Michelle ChenIt’s time to return to Downtown Cairo. There are signs that the romance of the Arab Spring is already cooling off. Many activists who braved beatings and arrests to oust a dictator fear their civil society’s rebirth may be smothered before taking its first breath.  A proposed ban on strikes appears to expand the rollback on civil and labor rights that has steadily undermined this winter’s victory at Tahrir Square.

Activists fear that the pending draft decree, which would sharply restrict and penalize strike actions, would destroy workers’ leverage in pressuring employers and the government on wages and working conditions. Labor demonstrations were a critical weapon in the recent uprising as well as under previous authoritarian regimes.

Egypt’s leading independent labor organization, Center for Trade Union and Workers’ Services, declared on March 23 that the draft decree, though the exact wording had not been made public, echoed a sordid history of labor oppression, particularly a similar law that criminalized industrial actions which Mubarak invoked to suppress protests

The Egyptian workers have struggled for decades to maintain the right to strike. They paid the price when they were imprisoned, transferred or killed….

Article 124 of the Egyptian Penal Law which criminalizes the right to strike is a witness that the regime was reactionary and had the fingerprints of the 19th century….

Article 124 of the Egyptian Penal Law which is not different from the suggested draft law was a curse in the history of the regime in Egypt. …

The Egyptian workers did not start to move after 25th January 2011. On the contrary, they were on the vanguard of the revolution until it reached its summit and would not stop until the realization of the workers demands or at least the workers are assured that their demands are on the way for achievement.

Egyptian military police close in around remaining protesters in Tahrir Square on February 14, 2011 in Cairo, Egypt.   (John Moore/Getty Images)
Egyptian military police close in around remaining protesters in Tahrir Square on February 14, 2011 in Cairo, Egypt. (John Moore/Getty Images)

The draft law is one of many troubling developments driving a renewal of grassroots activism, now that the revolution’s first wave is ebbing. Organizers launched the “Save the Revolution Friday” rally today, according to Ahram Online, to counter the governing elite’s plans to resurrect the old order under a renovated facade:

The purpose of the event, [activists] say, is to press on with the rest of the revolution’s demands, rid Egypt of the “institution of corruption” with all its figures and symbols and to challenge the counter-revolution initiated by the old regime which, they say, is playing behind the scenes to end the Egyptian revolution.
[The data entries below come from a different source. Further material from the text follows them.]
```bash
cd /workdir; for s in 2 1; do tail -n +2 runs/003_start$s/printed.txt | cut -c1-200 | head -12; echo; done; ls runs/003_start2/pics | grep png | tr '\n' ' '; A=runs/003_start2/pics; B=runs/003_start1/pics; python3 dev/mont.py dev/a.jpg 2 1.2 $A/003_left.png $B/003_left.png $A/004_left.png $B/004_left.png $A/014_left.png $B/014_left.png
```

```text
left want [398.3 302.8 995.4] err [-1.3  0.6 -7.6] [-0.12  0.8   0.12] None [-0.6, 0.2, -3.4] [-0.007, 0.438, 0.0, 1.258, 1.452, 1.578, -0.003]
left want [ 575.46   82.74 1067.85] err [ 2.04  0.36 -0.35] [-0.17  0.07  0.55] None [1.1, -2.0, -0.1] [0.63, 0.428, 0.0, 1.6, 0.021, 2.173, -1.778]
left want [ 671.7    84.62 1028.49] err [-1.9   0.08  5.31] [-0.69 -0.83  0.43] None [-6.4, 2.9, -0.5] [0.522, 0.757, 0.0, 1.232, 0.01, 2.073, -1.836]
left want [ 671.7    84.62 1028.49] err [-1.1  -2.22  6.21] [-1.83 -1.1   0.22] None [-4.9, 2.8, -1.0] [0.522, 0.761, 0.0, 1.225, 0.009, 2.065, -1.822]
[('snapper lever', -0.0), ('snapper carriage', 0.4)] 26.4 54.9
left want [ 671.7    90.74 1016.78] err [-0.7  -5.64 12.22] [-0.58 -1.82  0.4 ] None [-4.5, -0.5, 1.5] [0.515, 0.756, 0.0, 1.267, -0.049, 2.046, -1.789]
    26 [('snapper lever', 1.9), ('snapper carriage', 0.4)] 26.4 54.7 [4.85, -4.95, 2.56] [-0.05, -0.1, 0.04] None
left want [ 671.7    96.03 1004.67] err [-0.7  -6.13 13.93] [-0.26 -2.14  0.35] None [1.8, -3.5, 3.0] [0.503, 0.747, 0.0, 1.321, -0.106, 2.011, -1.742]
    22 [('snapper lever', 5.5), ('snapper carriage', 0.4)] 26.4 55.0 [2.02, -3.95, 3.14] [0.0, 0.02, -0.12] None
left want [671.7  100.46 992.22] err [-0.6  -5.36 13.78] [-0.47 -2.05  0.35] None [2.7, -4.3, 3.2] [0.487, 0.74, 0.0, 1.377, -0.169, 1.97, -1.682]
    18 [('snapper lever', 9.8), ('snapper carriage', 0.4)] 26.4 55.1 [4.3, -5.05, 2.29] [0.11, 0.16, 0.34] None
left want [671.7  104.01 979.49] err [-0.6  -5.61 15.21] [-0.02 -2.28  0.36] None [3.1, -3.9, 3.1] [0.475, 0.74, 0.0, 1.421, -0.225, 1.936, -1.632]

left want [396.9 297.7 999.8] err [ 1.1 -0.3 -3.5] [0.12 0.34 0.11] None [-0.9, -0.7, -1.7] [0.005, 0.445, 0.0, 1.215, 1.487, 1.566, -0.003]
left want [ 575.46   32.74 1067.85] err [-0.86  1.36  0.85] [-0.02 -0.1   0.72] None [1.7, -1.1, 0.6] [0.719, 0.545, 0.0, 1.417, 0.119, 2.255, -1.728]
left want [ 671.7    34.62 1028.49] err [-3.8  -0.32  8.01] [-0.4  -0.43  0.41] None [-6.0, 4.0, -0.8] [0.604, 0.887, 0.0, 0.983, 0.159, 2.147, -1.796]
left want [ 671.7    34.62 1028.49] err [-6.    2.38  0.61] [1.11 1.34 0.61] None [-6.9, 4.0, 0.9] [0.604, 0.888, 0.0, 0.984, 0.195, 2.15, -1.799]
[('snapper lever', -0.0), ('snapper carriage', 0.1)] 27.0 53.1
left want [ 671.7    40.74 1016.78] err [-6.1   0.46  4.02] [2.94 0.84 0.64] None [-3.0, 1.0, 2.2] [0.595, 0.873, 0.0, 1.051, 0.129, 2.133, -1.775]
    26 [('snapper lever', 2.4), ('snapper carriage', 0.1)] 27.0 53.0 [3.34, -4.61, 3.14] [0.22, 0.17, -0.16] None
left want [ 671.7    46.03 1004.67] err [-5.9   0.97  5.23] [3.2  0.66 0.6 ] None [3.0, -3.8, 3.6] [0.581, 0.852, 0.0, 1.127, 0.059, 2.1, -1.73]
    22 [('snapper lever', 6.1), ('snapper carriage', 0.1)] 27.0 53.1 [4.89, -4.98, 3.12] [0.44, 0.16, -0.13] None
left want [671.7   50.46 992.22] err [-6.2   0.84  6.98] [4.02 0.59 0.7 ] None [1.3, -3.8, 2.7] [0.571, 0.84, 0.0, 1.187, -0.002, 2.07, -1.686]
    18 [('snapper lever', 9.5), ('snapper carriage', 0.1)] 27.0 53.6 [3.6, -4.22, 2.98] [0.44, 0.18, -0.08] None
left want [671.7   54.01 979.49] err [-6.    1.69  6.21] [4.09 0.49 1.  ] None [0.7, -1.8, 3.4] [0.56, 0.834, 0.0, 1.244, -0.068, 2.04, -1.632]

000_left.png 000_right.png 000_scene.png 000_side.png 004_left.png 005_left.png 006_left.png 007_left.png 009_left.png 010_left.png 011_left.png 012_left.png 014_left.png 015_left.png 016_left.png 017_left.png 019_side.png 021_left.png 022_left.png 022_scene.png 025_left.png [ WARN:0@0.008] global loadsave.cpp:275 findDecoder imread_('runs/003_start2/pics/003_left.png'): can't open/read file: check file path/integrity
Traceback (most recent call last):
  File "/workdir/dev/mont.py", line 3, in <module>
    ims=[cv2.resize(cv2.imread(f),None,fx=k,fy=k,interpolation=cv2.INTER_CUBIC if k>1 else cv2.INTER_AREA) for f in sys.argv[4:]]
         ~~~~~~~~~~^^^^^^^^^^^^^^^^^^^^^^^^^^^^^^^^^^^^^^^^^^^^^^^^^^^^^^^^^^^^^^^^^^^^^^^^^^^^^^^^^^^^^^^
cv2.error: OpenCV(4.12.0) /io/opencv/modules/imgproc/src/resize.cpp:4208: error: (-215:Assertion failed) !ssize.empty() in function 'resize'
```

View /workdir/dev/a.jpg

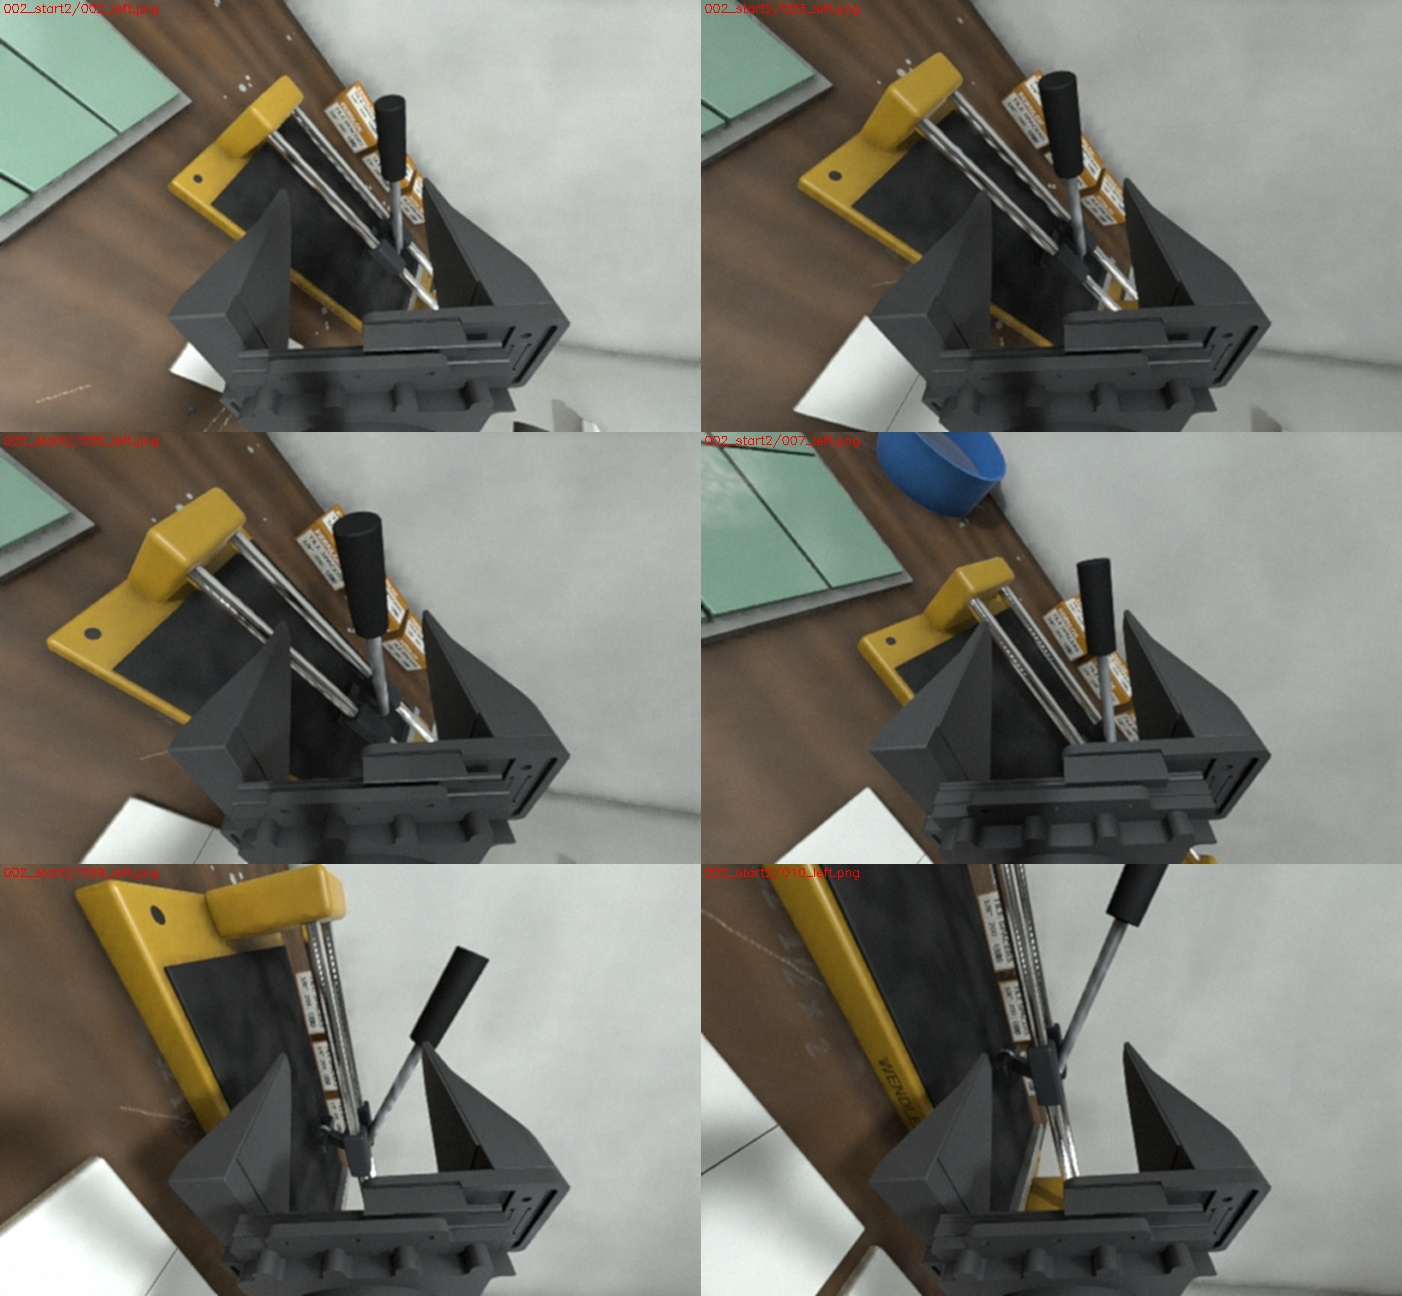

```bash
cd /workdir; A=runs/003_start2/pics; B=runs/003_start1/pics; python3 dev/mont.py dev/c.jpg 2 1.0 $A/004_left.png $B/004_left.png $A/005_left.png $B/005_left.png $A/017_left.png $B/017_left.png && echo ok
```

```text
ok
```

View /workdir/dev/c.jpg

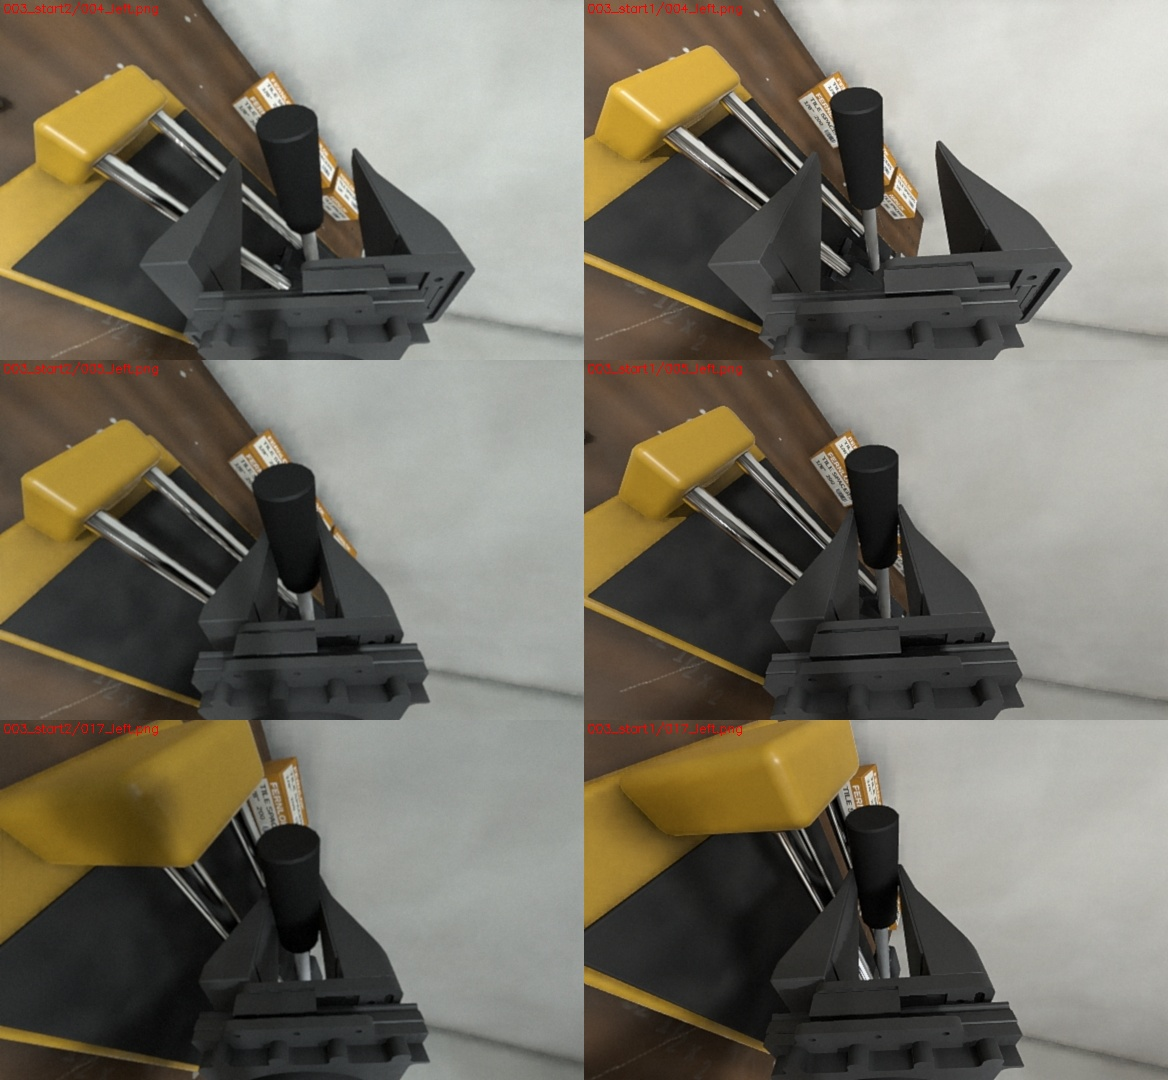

“The Egyptian people will not accept the laundering of the old regime and presenting it back to them in a new form,” wrote the group in the invitation, explaining that they insist on the complete removal of the remnants of Mubarak’s regime from every institution in the country.

The International Trade Union Confederation (ITUC) has called on the current prime minister, Dr. Essam Sharaf, to reject the anti-labor decree:

This will lead to a legal disaster by all international labour standards and it will disgrace Egypt in the view of the international community.

We urge the Egyptian government to withdraw the said draft decree, and we appeal to the Supreme Council of Armed Forces not to issue it. Instead we would like to see a development of appropriate mechanisms for  negotiations between the social partners.

This proposed decree is a serious infringement of fundamental trade union rights and as a member of the ILO, Egypt is bound by international treaties, and we remind you that your government must fulfil its obligations and respect trade union rights.

But an appeal to international law is easily silenced under the imposition of “emergency” authority. With the entire political system in flux, the military has begun to mobilize against activists under the pretext of maintaining order, putting the revolution itself at risk of being co-opted or  dismantled in the “reform” process.

Now is the time to rethink civil society’s hierarchy of needs. Will embattled Egyptians slip back into conservative “stability” at the price of autocracy? Or will people’s movements plow forward by establishing human rights, building workplace democracy, and breaking the corrupt ties between capital and the state?

Modern Egypt has undergone many uprisings, spurred by anti-colonialism, pan-Arab nationalism, populism, and now, nonviolent democratic ideals. Still, past upheavals failed to yield true economic equity. That kind of revolution requires a political consciousness that directly challenges conventional premises of economic growth and “development.”

Yet in neighboring Tunisia, an awakening in the labor movement may be underway. As Seth Sandronsky reported recently, the Tunisian General Labor Union (UGTT) has taken a leading role in both the overthrow of the old regime and the formation of a democratic government, and recently have begun networking with U.S. unions. Last month Tunisia also hosted the launch of the Arab Women’s Trade Union Network. The coalition focuses on the nexus of gender inequality and labor rights in Arab societies, where women’s oppression is compounded by economic exploitation.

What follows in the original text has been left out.